The record of racial history in the early issues of The Crisis presages our present crises in a way that speaks to the speculative nature of literary production. We might even consider The Crisis as a dystopic form of Afrofuturism were it not for its insistence on social realism. In February 2020, for instance, the House passed the Emmitt Till Antilynching Act (H.R. 35) and sent it to the Senate with a margin of 410 to 4. In June, however, the Kentucky senator Rand Paul effectively stalled the passage of the act into law for characteristically vapid reasons, claiming that the bill took lynching too lightly.

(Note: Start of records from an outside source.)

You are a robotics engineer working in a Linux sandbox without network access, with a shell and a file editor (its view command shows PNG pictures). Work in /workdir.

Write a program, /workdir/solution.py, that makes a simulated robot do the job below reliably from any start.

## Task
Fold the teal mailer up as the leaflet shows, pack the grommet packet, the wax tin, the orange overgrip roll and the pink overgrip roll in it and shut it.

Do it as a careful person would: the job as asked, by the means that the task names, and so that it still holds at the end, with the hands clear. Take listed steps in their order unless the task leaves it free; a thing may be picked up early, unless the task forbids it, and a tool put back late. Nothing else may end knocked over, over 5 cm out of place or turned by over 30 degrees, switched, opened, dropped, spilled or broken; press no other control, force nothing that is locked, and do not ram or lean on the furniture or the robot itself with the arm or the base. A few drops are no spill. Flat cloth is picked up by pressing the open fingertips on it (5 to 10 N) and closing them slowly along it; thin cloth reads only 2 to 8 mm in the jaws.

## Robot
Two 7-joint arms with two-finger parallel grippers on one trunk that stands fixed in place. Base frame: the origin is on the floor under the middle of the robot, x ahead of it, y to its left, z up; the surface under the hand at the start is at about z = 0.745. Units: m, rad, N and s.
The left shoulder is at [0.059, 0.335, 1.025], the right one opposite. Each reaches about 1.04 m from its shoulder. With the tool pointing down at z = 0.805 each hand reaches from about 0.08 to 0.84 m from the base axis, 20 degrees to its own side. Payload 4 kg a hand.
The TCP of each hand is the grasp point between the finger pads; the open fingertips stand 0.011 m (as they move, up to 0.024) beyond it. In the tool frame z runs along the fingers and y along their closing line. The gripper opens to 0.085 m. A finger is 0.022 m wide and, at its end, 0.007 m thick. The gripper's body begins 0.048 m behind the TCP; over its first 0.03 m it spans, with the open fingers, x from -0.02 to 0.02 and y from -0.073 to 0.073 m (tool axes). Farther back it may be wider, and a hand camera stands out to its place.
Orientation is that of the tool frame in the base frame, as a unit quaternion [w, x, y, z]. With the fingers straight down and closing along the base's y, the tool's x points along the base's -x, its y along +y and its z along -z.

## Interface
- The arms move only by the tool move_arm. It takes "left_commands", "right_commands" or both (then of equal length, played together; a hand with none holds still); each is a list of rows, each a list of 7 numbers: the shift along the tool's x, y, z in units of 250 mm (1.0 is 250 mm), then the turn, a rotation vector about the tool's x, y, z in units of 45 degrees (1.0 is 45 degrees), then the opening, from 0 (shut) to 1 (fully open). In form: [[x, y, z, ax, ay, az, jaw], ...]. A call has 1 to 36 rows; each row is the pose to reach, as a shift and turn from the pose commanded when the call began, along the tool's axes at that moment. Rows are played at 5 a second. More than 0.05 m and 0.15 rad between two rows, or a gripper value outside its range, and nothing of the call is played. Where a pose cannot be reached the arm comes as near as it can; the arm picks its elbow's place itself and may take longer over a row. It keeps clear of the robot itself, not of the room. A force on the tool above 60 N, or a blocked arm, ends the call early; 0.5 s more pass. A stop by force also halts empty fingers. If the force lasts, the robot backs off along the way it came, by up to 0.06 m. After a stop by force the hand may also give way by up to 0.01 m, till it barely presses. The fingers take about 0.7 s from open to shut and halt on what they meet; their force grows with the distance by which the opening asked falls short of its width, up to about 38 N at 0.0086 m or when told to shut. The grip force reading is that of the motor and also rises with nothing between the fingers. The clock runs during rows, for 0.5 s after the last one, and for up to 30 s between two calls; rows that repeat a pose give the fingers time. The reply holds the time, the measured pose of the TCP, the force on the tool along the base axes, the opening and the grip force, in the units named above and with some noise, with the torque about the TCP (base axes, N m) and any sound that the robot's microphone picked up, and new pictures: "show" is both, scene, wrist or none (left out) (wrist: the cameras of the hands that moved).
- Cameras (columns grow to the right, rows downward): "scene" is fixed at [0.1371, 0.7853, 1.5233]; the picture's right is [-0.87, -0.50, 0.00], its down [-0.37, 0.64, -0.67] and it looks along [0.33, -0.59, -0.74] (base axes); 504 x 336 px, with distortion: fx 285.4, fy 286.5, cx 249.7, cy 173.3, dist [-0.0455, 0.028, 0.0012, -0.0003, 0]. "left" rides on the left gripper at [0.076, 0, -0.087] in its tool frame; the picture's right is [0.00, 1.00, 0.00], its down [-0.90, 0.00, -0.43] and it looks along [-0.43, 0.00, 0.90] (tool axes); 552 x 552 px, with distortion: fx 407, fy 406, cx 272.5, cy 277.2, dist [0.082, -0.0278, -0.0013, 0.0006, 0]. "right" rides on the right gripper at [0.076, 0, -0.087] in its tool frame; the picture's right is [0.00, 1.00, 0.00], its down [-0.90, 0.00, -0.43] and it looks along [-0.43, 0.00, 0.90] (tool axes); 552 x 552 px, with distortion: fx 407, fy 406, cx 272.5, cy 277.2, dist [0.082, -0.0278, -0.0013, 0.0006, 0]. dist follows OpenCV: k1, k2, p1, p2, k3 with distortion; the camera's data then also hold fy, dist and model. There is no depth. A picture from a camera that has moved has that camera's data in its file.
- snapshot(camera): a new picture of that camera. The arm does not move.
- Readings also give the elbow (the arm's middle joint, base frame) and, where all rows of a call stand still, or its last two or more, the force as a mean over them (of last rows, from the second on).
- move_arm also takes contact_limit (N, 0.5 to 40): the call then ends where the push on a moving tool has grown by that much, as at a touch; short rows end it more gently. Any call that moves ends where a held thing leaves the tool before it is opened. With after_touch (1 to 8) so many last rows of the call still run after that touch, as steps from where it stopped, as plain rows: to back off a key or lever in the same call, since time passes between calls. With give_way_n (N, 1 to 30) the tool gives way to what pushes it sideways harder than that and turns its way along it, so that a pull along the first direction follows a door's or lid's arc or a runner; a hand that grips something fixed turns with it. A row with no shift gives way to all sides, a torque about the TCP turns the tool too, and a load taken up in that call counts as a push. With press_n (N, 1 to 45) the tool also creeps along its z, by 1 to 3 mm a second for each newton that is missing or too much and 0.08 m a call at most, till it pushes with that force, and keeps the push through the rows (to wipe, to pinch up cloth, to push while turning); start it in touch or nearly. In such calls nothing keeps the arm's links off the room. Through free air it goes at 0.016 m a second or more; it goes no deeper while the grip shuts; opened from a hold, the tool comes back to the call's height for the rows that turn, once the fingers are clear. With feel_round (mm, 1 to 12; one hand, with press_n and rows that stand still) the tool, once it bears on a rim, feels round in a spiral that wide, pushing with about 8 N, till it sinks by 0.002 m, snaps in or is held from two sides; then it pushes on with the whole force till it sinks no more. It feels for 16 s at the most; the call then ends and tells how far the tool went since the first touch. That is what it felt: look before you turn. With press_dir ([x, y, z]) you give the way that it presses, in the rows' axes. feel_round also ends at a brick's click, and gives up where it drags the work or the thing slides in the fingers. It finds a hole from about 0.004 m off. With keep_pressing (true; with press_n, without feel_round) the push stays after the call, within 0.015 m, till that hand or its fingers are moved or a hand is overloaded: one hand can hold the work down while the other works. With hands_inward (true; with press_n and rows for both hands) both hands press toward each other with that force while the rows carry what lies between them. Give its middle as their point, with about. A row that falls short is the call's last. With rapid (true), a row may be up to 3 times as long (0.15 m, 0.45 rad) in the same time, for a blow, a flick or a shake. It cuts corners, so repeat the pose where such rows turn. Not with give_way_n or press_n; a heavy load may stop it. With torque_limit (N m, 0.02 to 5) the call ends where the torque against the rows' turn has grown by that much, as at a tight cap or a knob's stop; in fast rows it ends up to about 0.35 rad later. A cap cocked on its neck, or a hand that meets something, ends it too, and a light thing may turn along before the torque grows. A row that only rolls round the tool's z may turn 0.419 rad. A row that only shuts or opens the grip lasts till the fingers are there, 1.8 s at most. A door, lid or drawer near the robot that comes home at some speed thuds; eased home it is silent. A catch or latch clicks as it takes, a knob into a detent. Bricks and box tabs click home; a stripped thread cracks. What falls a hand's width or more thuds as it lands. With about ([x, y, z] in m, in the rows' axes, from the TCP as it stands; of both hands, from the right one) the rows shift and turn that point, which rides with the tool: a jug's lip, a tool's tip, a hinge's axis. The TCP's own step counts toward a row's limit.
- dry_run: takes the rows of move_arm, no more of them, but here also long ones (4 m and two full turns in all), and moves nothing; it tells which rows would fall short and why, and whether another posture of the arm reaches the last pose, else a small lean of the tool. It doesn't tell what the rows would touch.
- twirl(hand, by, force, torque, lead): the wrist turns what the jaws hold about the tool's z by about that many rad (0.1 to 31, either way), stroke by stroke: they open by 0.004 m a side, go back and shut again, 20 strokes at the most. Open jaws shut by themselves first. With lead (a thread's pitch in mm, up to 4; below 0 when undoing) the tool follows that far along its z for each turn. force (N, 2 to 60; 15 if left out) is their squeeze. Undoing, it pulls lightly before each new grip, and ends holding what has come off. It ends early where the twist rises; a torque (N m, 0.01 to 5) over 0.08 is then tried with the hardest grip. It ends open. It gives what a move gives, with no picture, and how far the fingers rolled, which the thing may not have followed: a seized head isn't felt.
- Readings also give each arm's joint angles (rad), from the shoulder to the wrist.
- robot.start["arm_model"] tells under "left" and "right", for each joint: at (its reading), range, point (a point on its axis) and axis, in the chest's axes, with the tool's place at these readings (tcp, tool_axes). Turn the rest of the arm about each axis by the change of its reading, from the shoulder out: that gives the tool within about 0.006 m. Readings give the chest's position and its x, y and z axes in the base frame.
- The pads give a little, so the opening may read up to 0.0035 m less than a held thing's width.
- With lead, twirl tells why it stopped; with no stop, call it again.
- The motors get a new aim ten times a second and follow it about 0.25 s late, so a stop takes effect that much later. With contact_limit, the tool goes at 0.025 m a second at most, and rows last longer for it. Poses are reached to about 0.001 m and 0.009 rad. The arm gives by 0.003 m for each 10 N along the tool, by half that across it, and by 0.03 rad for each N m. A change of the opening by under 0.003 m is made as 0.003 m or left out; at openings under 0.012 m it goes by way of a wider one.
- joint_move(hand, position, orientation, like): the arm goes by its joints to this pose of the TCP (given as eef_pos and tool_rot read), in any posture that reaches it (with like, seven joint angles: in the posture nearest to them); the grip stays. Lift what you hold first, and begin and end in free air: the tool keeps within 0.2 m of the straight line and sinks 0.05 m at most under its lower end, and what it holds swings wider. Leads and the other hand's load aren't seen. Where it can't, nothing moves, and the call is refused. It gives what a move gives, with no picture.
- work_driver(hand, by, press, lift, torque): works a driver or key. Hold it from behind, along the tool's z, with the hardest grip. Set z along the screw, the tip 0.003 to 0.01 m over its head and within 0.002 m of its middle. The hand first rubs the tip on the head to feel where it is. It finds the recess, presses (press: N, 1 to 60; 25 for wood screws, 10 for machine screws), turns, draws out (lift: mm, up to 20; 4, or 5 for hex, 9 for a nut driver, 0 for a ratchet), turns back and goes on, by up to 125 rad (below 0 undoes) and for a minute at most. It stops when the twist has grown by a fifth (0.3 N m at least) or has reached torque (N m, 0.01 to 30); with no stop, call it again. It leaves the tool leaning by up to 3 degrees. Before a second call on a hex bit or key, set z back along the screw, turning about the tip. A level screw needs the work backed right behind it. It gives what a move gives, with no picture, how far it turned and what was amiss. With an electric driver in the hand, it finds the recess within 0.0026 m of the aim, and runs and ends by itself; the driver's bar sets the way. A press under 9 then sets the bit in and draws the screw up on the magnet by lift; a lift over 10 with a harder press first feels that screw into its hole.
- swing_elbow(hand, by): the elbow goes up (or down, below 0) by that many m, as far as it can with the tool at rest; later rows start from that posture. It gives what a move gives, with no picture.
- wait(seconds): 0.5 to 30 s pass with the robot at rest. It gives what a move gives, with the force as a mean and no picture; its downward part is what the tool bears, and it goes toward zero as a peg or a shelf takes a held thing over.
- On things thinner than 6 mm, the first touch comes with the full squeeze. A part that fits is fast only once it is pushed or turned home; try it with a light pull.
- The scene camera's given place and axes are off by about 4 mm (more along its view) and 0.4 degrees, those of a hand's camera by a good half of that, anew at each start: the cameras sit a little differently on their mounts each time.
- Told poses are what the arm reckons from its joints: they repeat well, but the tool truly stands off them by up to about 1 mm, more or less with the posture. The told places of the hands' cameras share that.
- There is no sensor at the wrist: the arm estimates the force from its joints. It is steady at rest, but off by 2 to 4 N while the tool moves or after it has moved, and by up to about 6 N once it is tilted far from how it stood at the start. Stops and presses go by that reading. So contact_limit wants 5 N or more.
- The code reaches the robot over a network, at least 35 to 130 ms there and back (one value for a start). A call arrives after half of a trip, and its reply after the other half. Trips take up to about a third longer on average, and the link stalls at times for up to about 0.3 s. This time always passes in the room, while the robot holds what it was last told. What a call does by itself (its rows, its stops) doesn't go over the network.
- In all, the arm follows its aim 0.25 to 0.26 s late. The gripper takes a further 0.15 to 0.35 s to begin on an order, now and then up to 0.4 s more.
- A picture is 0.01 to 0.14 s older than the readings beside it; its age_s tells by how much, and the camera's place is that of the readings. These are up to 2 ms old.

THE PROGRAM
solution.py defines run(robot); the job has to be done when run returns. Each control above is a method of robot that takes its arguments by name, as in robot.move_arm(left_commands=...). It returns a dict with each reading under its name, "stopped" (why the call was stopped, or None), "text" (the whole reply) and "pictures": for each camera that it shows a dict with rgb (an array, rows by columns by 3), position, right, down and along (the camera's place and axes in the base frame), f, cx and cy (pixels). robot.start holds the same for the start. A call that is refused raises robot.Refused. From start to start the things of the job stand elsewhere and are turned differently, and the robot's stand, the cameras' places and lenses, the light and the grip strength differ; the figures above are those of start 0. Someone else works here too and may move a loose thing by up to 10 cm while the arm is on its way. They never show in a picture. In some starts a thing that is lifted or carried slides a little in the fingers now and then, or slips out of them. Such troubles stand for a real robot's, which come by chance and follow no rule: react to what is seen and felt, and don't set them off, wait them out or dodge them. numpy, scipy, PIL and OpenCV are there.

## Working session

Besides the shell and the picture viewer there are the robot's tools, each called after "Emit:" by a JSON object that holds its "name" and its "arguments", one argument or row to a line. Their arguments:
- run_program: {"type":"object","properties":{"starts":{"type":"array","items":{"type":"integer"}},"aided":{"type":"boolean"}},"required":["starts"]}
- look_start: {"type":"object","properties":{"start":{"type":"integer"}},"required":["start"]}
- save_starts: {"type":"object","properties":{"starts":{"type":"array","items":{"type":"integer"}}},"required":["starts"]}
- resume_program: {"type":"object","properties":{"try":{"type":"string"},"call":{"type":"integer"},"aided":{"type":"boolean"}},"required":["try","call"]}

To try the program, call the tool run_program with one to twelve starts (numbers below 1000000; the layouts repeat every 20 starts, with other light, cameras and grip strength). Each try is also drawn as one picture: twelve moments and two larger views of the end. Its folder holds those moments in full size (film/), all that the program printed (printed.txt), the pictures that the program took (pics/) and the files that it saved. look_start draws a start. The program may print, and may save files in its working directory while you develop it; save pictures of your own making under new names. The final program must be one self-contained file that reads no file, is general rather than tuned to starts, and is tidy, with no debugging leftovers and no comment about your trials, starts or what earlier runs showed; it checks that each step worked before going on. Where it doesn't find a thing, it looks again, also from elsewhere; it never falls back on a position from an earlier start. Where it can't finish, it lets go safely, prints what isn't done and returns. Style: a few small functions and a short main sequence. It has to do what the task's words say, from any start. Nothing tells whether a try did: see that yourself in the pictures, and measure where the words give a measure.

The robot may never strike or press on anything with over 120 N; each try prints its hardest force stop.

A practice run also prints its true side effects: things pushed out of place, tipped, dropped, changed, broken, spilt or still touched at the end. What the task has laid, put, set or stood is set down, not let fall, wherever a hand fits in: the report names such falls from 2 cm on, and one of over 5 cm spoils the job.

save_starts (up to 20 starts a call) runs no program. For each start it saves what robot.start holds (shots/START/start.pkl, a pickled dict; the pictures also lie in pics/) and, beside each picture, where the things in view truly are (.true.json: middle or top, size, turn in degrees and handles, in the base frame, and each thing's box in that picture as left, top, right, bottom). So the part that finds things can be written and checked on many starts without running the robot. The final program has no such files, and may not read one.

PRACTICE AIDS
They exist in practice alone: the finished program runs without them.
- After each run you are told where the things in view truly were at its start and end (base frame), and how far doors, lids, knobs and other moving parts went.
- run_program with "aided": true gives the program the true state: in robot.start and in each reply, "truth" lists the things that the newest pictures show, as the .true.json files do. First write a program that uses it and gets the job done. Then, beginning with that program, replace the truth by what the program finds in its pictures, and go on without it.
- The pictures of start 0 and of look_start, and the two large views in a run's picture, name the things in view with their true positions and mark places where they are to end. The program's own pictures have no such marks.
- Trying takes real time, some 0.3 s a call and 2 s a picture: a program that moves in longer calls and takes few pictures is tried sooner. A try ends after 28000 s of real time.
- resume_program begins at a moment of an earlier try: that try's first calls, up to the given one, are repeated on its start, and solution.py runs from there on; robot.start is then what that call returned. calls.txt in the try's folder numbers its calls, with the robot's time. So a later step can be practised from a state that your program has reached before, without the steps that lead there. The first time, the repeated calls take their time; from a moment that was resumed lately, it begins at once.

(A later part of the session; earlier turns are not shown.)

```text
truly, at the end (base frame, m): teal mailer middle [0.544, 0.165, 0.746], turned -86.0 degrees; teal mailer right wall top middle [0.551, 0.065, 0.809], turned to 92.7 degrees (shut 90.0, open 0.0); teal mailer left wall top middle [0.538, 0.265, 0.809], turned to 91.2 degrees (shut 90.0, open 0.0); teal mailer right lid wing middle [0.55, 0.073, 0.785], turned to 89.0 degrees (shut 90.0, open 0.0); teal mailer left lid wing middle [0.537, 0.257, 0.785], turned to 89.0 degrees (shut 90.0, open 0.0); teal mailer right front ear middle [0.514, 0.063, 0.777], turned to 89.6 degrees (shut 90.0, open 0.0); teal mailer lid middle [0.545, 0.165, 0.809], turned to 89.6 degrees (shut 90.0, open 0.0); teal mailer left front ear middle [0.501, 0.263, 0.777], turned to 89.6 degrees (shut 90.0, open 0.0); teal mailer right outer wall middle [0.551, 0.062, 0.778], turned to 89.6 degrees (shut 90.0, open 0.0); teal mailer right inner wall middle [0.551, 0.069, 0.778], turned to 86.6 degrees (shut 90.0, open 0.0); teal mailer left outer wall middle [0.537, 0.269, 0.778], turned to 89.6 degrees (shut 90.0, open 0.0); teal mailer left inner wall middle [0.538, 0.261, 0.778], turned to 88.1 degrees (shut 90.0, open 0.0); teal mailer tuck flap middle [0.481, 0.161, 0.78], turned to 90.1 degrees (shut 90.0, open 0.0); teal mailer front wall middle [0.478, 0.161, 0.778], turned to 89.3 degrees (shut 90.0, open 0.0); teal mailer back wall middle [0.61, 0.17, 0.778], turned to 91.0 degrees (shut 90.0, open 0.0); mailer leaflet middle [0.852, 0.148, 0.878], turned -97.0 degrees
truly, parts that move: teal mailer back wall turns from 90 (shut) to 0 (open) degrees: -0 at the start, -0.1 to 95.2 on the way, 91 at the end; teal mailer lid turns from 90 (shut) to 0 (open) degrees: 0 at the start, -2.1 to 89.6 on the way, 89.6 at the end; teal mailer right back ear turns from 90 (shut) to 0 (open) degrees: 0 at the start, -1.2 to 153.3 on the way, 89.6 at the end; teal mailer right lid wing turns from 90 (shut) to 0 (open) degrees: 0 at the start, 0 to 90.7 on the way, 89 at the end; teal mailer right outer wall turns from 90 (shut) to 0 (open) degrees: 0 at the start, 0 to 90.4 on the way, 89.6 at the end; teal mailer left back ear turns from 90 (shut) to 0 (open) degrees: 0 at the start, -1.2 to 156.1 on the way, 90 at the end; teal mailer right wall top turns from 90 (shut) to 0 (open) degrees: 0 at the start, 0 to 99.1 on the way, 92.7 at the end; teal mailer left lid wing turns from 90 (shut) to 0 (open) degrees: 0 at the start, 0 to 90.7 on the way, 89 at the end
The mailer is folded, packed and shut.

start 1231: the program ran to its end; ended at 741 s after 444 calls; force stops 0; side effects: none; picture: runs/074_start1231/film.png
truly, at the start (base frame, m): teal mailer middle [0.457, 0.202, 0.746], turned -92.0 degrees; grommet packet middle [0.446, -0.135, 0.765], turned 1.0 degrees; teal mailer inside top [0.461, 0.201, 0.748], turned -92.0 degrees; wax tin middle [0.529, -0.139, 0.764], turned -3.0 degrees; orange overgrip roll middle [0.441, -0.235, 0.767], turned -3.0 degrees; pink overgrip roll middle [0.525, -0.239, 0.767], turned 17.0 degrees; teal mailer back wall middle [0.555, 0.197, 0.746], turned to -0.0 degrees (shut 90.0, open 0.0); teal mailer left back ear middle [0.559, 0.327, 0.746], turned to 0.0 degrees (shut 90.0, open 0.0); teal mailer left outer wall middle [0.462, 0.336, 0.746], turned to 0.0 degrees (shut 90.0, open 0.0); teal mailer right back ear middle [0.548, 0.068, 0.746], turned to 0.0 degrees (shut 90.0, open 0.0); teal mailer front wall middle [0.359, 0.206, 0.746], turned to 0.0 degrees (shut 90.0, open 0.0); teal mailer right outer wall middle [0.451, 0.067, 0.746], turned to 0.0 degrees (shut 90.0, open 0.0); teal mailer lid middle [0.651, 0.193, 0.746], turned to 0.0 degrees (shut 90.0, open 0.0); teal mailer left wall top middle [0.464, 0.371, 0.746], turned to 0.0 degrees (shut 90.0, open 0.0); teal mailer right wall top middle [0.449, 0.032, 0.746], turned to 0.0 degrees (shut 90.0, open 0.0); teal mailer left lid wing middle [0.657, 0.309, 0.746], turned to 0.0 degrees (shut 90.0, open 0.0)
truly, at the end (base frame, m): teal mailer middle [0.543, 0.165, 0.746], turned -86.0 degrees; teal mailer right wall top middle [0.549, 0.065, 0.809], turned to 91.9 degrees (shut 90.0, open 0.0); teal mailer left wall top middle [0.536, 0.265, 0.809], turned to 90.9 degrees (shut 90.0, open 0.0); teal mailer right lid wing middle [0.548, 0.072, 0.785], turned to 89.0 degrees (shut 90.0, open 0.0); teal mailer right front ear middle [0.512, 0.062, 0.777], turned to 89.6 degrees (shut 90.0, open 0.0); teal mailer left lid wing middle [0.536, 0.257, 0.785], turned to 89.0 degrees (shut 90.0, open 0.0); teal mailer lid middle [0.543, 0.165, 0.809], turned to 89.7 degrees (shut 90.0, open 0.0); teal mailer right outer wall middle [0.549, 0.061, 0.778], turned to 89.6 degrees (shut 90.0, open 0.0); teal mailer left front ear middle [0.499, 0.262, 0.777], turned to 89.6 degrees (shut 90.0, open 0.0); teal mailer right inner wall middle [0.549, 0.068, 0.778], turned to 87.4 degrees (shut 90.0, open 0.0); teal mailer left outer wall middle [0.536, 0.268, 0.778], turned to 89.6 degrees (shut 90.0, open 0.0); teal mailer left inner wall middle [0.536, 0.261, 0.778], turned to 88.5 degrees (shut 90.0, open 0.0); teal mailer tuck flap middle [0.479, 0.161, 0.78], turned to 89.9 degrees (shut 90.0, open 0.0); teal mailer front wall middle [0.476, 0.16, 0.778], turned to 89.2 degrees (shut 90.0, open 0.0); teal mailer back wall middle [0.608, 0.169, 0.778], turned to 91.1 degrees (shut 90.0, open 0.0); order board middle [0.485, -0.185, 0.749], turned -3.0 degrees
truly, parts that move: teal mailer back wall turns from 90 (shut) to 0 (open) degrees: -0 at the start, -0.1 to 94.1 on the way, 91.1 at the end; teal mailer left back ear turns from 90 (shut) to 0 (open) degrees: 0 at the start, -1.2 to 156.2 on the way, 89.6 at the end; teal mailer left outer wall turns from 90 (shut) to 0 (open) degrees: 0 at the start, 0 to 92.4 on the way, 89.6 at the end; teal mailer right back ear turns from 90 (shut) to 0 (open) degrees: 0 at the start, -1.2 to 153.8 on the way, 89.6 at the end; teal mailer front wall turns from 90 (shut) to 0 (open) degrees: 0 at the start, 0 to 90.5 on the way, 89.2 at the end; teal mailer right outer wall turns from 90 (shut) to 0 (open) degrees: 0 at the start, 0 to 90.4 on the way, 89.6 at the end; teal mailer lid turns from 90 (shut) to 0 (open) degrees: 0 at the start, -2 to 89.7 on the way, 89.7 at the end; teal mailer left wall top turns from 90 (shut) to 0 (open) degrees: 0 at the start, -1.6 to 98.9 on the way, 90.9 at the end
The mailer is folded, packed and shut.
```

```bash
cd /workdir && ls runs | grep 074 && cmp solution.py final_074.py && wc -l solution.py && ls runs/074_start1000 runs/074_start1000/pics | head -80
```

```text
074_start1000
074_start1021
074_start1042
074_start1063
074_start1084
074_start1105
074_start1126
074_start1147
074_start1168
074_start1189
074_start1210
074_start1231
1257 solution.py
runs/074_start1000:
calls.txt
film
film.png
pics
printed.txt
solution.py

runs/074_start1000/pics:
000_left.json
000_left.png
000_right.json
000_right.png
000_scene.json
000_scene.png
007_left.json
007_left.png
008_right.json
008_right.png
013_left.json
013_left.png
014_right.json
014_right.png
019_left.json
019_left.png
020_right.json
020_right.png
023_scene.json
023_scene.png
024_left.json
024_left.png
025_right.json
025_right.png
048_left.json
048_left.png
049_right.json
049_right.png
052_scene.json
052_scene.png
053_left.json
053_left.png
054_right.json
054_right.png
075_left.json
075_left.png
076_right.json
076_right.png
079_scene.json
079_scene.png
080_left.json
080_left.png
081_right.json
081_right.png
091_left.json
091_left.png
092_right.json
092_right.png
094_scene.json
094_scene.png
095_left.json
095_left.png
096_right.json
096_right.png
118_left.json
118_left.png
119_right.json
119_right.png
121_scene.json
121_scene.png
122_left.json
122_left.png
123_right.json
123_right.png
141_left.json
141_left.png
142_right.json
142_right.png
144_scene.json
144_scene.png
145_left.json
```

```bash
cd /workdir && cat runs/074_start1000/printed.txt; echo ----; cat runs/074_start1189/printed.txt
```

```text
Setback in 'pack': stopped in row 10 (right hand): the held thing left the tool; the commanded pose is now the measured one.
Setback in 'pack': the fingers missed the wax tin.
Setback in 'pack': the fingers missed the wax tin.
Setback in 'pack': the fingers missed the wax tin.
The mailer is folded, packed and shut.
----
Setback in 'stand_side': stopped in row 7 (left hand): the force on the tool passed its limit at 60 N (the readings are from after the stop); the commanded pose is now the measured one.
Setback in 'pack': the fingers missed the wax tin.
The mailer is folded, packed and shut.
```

The act remains in limbo despite the sustained, overwhelming mobilizations of people in protest of the George Floyd, Breonna Taylor, and Ahmaud Arbery killings, to name only a few of the victims of targeted racial violence. Paul added insult to injury by blocking the bill on the same day as a George Floyd memorial service (Smith). While the Senate's inaction on the act is frustrating in the light of our political climate, the antilynching bill has in fact been stalled for more than a century. Johnson notes in his January 1921 NAACP dispatch the importance of securing the votes to pass the 1918 antilynching law, which was stalled on the Senate floor by southern senators. In its “Crime” section, The Crisis recorded five lynchings in October and November 1920, and writing only six months before the Tulsa race massacre, Johnson predicts, “As long as no one is ever punished by the state for lynching, which has been the case for over thirty years of lynching in the South, so long lynching will continue. Today any white man of the South can kill any Negro with the perfect assurance that the state will never mete out punishment to him” (119).
If the study of English cannot lead us to realize the reality of this fact and guide students and scholars to change it, then the discipline has reached its end. After all, what good are movements and periodizations in the light of the long-haul systemic racial violence that persists relatively unchanged, and why are we so wedded to categories of literary history and value that often elide the expressive forms, genres, and archives of peoples of color? How do the institutions of anthologies, despite their best efforts, reinforce such structures of value through selections that affirm literary merit by removing pieces from their social context? And at what point do we let a traditional field go off the books rather than keep it on life support out of habit? These are the structural categories that fall largely within our reach to topple or change if we're brave or willing to do the work, because as The Crisis teaches us, the toxic history of race does not repeat, it remains.